Giveaways That Request You Provide Personal Information

If you see an item being offered for free, provided that you click a link and enter personal information to win it, you’ve likely fallen for a phishing scheme. 

How to avoid it: Simply remember the old adage: If it sounds too good to be true, it probably is!

Facebook Marketplace Scams: Be Careful With Payments

One of the most convenient things about Facebook Marketplace is the ability to market your products to audiences larger than your own neighborhood or circle of friends, but you can list your item for “local pickup” so you don’t have to mail it. But local pickup can also mean paying off the platform, and that’s a reason to be extra careful.

Online Payment App Scams (Zelle, Venmo or Cash App)

Scammers claim that they’re using an upgraded “business version” of the payment app and tell you that you have to upgrade your account to accept money from them.
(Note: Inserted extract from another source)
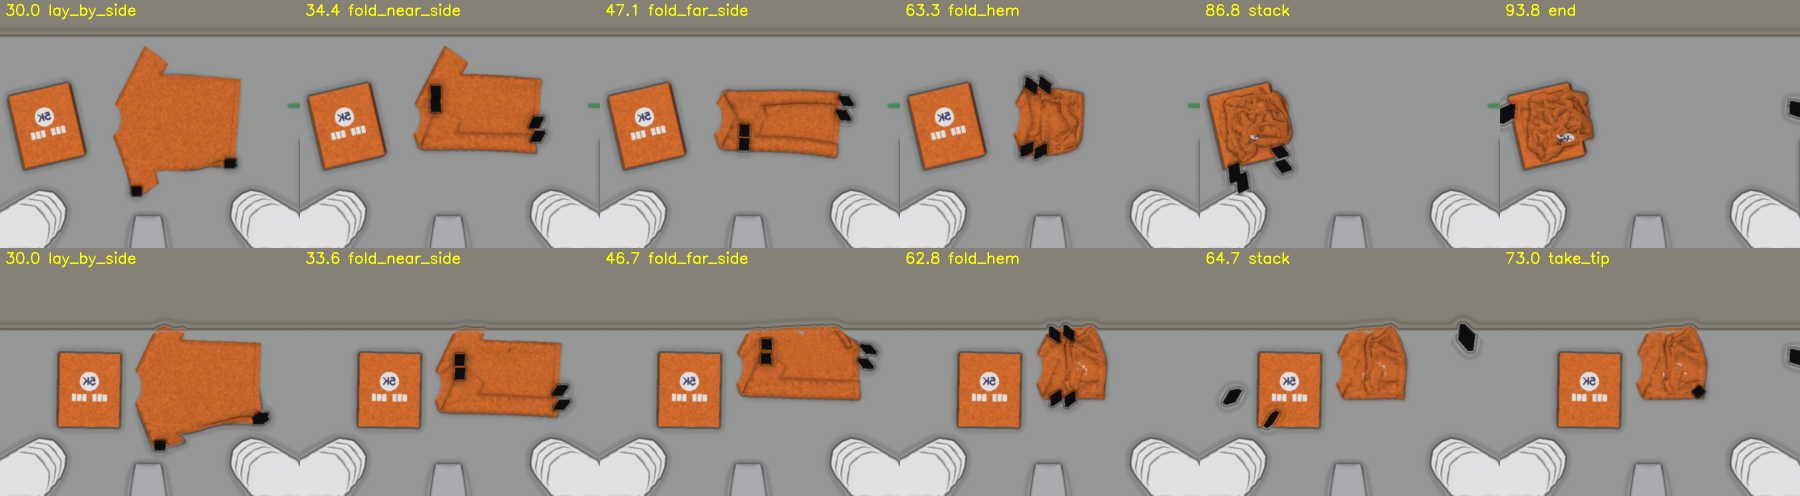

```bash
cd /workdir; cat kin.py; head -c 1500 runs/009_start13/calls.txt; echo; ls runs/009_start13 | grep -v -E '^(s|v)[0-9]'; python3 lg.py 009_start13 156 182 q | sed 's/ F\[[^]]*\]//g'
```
The scammer tells you that there is a fee associated with the upgrade and as a courtesy, he/she will front you the money so you can upgrade. The scammer shares a bogus receipt as proof and prompts you for reimbursement right away, creating a sense of urgency. Don’t fall for it!

How to avoid this: While there are such things as business accounts for each of these payment apps, you don’t need to upgrade to send money or receive payments. So if someone sends you a receipt saying that you must upgrade, it’s fake.

There are other problems with Zelle. Read about them here

Request for Advance Payment/Deposit

When buying something on Facebook Marketplace that’s designated for “local pickup only,” some sellers may request a partial or full payment to hold an item until you can pick it up. Don’t do that, because there’s nothing stopping the seller from pocketing your payment and selling the item elsewhere. Or it’s also possible that the item may not even exist. 

How to avoid this scam: If you’re picking up the item, pay only when it’s in your possession and you’ve had a chance to examine it. If you’re buying an item that will be shipped to you via Facebook’s checkout, know that Facebook offers Purchase Protection for many (but not all) orders. Facebook does ask that you try first to work things out directly with the seller.

Request for Item To Be Mailed Without Payment

If you agree to buy an item with local pickup only, but then the seller asks instead to ship it, that’s a red flag. The scammer may show you a fake receipt for shipping, and if you pay for the item and the cost to ship it outside of the Marketplace platform, you may have just said goodbye to some of your cash. 

How to avoid this scam: Use only Facebook’s approved shipping methods to send items. Don’t agree to any side deals.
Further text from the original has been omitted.